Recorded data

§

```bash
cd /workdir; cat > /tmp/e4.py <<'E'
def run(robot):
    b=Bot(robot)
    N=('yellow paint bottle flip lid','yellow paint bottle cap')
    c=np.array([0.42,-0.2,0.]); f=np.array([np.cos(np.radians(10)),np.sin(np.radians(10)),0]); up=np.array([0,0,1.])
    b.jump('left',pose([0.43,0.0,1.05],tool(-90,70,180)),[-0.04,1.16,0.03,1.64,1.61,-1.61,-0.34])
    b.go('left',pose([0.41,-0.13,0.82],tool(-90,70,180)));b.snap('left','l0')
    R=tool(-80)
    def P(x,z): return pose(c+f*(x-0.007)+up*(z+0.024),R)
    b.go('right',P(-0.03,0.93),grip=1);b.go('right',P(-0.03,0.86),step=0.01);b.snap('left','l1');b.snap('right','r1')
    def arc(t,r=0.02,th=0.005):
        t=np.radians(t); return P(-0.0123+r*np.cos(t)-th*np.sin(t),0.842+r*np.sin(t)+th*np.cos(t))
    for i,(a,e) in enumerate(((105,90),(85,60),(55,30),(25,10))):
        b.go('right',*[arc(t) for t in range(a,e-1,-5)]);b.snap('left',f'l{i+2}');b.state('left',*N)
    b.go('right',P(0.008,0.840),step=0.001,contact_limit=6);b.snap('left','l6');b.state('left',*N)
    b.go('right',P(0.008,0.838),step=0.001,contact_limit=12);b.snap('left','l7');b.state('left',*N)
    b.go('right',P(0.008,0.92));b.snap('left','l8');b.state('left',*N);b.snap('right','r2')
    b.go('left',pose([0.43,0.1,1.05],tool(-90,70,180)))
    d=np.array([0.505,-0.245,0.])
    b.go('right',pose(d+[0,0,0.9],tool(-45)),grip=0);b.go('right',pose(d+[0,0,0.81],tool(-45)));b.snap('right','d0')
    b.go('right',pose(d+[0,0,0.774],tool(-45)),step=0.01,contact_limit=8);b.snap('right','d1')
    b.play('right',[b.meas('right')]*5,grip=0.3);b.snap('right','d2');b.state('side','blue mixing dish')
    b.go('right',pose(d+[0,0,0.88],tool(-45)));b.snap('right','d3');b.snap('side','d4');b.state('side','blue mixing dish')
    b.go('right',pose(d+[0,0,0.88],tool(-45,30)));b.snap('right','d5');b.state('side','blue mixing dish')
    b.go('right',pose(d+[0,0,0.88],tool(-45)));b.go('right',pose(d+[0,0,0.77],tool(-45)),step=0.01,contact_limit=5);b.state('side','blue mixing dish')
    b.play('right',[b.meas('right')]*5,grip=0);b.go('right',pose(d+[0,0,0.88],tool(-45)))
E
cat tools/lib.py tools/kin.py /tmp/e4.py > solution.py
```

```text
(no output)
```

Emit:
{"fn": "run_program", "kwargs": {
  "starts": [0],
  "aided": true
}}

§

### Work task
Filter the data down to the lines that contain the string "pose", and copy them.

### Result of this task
    b.jump('left',pose([0.43,0.0,1.05],tool(-90,70,180)),[-0.04,1.16,0.03,1.64,1.61,-1.61,-0.34])
    b.go('left',pose([0.41,-0.13,0.82],tool(-90,70,180)));b.snap('left','l0')
    def P(x,z): return pose(c+f*(x-0.007)+up*(z+0.024),R)
    b.go('left',pose([0.43,0.1,1.05],tool(-90,70,180)))
    b.go('right',pose(d+[0,0,0.9],tool(-45)),grip=0);b.go('right',pose(d+[0,0,0.81],tool(-45)));b.snap('right','d0')
    b.go('right',pose(d+[0,0,0.774],tool(-45)),step=0.01,contact_limit=8);b.snap('right','d1')
    b.go('right',pose(d+[0,0,0.88],tool(-45)));b.snap('right','d3');b.snap('side','d4');b.state('side','blue mixing dish')
    b.go('right',pose(d+[0,0,0.88],tool(-45,30)));b.snap('right','d5');b.state('side','blue mixing dish')
    b.go('right',pose(d+[0,0,0.88],tool(-45)));b.go('right',pose(d+[0,0,0.77],tool(-45)),step=0.01,contact_limit=5);b.state('side','blue mixing dish')
    b.play('right',[b.meas('right')]*5,grip=0);b.go('right',pose(d+[0,0,0.88],tool(-45)))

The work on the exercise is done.